Ryan Reynolds and Ben Kingsley had their minds in the right place when signing on to do “Self/less,” a solid, thought-provoking sci-fi thriller about the consequences of transferring one’s consciousness into another person’s body. It’s not a completely original idea, yet thanks to the level of talent involved in front of and behind the camera, “Self/less” manages to rise above similarly-themed films.

Kingsley stars as Damian Hale, a building tycoon with terminal cancer who has six months to live at best.

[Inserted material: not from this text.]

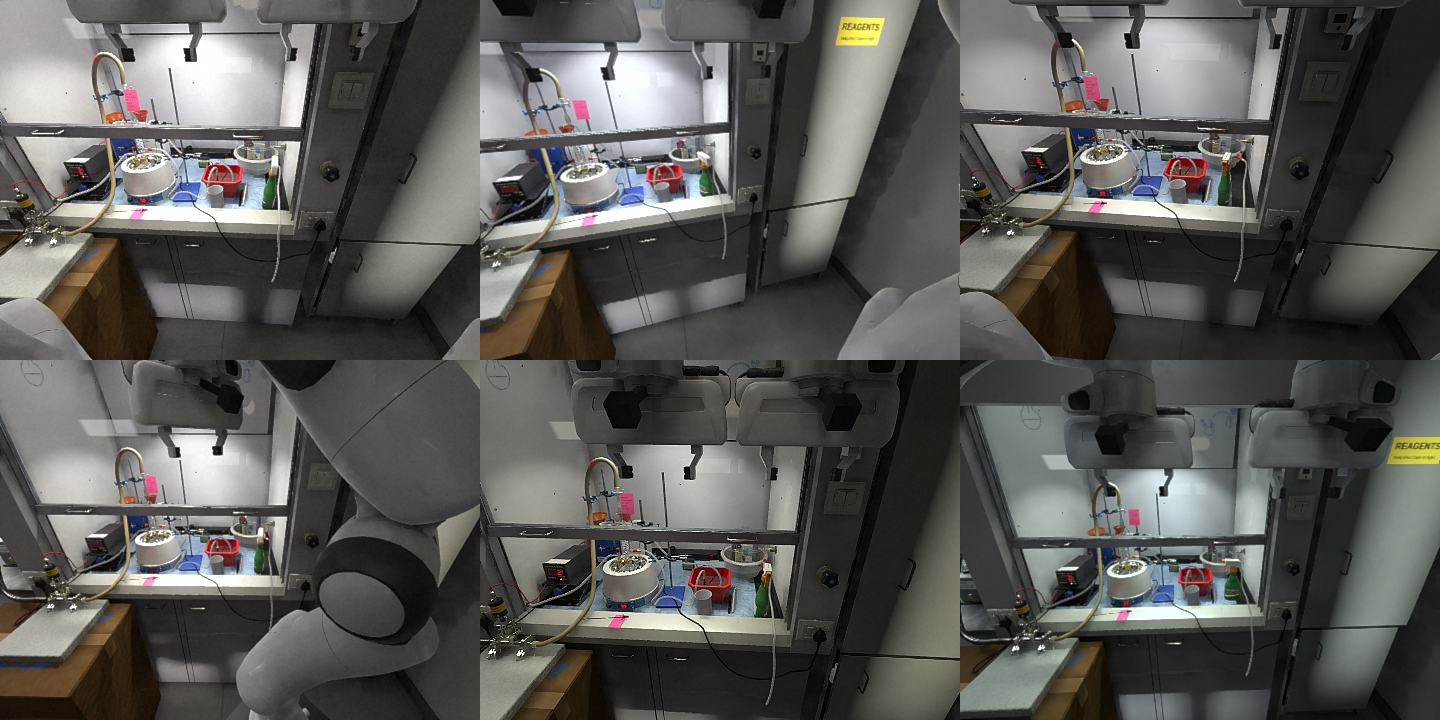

Rich beyond his wildest dreams yet a man filled with regret over the estranged relationship with his adult daughter (Michelle Dockery), Damian decides to undergo a radical procedure that would end his life, yet transfer his consciousness into a lab-grown adult body (Reynolds).

Given “anti-rejection” medication by the scientist (Matthew Goode) who performed the procedure, the now 35-year-old Damian has an episode of strange visions and flashbacks when he doesn’t take a pill on time, leading him to the shocking discovery of his new body’s origin – and a secret organization that will stop at nothing to keep their secrets from getting out.

Directed by Tarsem Singh (“Mirror Mirror,” “Immortals”), “Self/less” is visually stunning, and has a foreboding tone and great pacing until it’s third act, when the story begins to get a bit confusing and starts to feel too long.

The acting, however, is terrific throughout, especially by Kingsley (who is, unfortunately in the film 15 minutes at best) and Goode, who brings the perfect air of mystery to the scientist who heads the mind-bending procedure. Reynolds, who doesn’t get enough credit as a dramatic actor, aptly fits the bill in the lead, and throws in some fancy fight moves, to boot. “Self/less” is not a perfect film, but there are enough twists, turns and exciting action sequences to keep your brain occupied for the film’s nearly-two hour run time.